Indonesia, COVID-19 colpisce duramente: a preoccupare sono le morti rapide di soggetti asintomatici
COVID-19 sta colpendo duramente l’Indonesia, decimo paese asiatico per numero di casi: secondo i più attuali dati della John Hopkins University Jakarta annovera circa 253mila casi di positività e 9.837 decessi causati da coronavirus.
Il Covid non ha portato con sé solo una crisi sanitaria, ma anche una politica, a causa di decisioni ritenute incoerenti del governo.
La principale delle quali riguarda i funerali pubblici a personalità del governo.
Ma a preoccupare l’Indonesia non sono certo le polemiche politiche, presenti a Jakarta come a Roma come a Madrid e un po’ ovunque, quanto il grande numero di asintomatici e la rapidità con cui il coronavirus passa da manifestazione a morte del paziente in quell’area del mondo.
Come detto, la pandemia non ha risparmiato i membri del governo, e proprio uno di essi è prova evidente di quanto scritto sopra: Selain Saefullah è deceduto il 16 settembre quasi da asintomatico, avendo evidenziato i segni del contagio da COVID-19 solo pochi minuti prima di morire.

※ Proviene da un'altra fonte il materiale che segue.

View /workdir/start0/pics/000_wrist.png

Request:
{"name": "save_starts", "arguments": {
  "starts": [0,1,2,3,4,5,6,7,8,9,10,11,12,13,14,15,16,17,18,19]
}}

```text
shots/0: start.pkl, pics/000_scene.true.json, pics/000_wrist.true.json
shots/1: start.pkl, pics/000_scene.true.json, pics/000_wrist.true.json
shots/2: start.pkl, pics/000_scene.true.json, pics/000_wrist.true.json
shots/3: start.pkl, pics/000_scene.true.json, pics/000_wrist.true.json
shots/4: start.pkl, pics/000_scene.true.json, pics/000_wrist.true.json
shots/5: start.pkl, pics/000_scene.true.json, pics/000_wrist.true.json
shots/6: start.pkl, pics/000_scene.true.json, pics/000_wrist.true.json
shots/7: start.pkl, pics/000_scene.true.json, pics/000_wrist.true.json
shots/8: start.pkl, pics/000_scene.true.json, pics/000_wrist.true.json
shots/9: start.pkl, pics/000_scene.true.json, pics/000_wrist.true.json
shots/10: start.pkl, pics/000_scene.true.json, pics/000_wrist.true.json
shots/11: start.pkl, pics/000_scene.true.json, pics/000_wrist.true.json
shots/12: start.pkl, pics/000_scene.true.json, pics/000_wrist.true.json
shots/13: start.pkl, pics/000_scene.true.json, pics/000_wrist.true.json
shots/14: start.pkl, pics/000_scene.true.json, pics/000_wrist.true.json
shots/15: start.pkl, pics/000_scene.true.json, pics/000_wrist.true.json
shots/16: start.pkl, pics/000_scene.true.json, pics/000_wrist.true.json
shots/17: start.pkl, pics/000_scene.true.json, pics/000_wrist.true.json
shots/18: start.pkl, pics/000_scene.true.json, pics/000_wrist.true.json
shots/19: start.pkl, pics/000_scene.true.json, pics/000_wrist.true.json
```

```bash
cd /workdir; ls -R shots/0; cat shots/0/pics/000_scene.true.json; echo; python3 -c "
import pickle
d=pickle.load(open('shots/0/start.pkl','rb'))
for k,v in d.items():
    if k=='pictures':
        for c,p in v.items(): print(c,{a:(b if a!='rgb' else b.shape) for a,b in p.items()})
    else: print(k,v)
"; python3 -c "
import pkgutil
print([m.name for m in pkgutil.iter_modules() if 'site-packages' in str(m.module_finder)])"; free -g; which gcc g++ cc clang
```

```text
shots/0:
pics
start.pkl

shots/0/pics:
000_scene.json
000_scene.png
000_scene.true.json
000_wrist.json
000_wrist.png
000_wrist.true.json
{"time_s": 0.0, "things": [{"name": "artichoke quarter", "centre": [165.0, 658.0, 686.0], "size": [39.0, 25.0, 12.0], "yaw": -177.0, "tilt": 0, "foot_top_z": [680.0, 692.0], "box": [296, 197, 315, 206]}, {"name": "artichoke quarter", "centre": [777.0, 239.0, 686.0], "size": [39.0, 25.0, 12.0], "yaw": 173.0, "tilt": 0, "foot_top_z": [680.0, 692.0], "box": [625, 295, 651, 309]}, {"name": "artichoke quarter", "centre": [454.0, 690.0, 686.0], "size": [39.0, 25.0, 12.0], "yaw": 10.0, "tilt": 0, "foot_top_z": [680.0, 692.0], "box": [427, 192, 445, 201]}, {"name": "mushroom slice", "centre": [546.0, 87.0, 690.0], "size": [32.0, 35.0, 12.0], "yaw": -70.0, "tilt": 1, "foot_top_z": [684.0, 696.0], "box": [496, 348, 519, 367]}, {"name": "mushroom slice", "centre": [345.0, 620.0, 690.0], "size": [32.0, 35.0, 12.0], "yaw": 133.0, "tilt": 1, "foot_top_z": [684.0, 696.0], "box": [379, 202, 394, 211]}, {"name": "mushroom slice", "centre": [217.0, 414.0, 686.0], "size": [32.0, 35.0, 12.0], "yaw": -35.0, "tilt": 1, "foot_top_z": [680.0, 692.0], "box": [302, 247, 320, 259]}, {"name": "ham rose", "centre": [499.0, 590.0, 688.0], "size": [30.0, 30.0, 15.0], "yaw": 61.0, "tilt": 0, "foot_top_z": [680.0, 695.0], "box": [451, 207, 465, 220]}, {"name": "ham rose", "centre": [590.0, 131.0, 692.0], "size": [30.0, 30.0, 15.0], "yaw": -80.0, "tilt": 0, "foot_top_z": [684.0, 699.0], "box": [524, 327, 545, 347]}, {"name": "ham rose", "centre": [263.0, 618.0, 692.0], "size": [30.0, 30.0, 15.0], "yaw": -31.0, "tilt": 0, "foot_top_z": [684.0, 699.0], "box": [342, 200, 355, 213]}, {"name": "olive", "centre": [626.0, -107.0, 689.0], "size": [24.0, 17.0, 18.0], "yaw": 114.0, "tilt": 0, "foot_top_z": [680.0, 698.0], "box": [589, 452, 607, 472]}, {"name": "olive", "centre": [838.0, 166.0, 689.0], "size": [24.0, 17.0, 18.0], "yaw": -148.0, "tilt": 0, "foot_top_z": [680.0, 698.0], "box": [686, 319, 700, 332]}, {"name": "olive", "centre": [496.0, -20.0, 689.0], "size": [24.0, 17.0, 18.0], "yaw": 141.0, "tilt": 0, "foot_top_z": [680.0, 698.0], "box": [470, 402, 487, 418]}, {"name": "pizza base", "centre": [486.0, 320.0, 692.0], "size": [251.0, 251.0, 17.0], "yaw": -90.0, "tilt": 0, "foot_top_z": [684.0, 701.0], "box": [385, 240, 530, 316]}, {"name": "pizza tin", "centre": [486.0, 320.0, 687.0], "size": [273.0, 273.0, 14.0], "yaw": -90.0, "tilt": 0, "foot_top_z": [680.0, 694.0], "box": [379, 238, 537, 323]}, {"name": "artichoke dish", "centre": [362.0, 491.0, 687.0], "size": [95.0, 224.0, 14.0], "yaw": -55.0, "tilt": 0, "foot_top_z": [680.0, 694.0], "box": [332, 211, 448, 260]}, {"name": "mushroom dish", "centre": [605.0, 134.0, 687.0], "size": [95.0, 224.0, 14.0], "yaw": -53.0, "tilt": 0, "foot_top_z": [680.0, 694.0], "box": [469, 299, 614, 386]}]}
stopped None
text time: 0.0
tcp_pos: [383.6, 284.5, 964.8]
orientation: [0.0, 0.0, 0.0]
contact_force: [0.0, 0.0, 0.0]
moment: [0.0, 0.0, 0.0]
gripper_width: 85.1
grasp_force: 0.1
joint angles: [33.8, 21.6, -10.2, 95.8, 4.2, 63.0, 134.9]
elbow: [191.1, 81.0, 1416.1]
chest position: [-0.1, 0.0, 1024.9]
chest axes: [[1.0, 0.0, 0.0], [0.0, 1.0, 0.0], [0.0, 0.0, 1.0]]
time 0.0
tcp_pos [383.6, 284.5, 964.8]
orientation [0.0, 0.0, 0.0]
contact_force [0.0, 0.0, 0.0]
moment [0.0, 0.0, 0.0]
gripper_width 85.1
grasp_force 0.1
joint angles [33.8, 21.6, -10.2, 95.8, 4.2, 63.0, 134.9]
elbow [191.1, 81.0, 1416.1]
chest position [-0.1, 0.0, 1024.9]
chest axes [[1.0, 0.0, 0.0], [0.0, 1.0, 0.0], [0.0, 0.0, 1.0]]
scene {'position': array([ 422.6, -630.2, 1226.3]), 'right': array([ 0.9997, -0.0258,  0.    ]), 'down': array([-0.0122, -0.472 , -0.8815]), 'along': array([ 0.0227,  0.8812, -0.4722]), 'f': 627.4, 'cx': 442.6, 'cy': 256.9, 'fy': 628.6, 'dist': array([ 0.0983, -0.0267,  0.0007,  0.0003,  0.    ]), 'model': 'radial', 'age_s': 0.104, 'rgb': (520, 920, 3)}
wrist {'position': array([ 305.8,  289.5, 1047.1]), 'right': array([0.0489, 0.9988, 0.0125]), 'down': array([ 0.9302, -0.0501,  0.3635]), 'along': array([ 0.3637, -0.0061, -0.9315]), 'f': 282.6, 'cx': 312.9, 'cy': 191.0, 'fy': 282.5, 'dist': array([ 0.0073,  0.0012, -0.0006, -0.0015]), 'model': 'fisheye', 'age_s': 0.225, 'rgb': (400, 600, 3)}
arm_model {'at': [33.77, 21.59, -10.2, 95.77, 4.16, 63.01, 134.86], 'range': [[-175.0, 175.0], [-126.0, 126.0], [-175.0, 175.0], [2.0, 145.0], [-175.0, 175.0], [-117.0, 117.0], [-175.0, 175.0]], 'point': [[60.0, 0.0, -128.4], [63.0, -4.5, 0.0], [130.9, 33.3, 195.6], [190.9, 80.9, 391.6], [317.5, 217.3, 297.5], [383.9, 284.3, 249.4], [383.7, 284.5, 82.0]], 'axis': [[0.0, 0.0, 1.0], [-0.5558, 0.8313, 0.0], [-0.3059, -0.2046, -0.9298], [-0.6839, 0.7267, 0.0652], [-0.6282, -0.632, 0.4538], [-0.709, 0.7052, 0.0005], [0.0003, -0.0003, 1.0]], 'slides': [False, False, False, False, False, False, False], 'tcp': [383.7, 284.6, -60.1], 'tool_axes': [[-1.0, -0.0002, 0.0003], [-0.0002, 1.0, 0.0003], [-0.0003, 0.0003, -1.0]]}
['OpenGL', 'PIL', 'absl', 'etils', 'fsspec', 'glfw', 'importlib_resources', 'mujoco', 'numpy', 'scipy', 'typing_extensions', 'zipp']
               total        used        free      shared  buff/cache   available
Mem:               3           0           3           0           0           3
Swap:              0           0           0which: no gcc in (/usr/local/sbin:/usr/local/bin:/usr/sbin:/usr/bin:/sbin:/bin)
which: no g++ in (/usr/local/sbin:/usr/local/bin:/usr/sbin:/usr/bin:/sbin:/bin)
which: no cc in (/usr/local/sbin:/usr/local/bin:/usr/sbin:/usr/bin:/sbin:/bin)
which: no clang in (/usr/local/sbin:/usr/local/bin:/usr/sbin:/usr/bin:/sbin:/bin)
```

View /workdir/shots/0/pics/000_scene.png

E così sta accadendo a numerosi cittadini indonesiani, ahi loro.
COVID-19 IN INDONESIA, COLPITI MOLTI POLITICI
Tra essi Ir Aptripel Tumimomor, governatore della provincia di Sulawesi del sud; il deputato Edward Anthony, della Way Kanan Regency e molti sindaci e funzionari locali.
Negli ultimi giorni sono inoltre risultati positivi l’ex generale Fachrul Razi, ministro degli Affari religiosi, e il prof. Arif Satria, rettore dell’Università di Bogor.
Il governatore di Jakarta, Anies Baswedan, è stato travolto dalle polemiche per la decisione di far portare la salma dello scomparso Saefullah al municipio della capitale, per un ultimo saluto pubblico.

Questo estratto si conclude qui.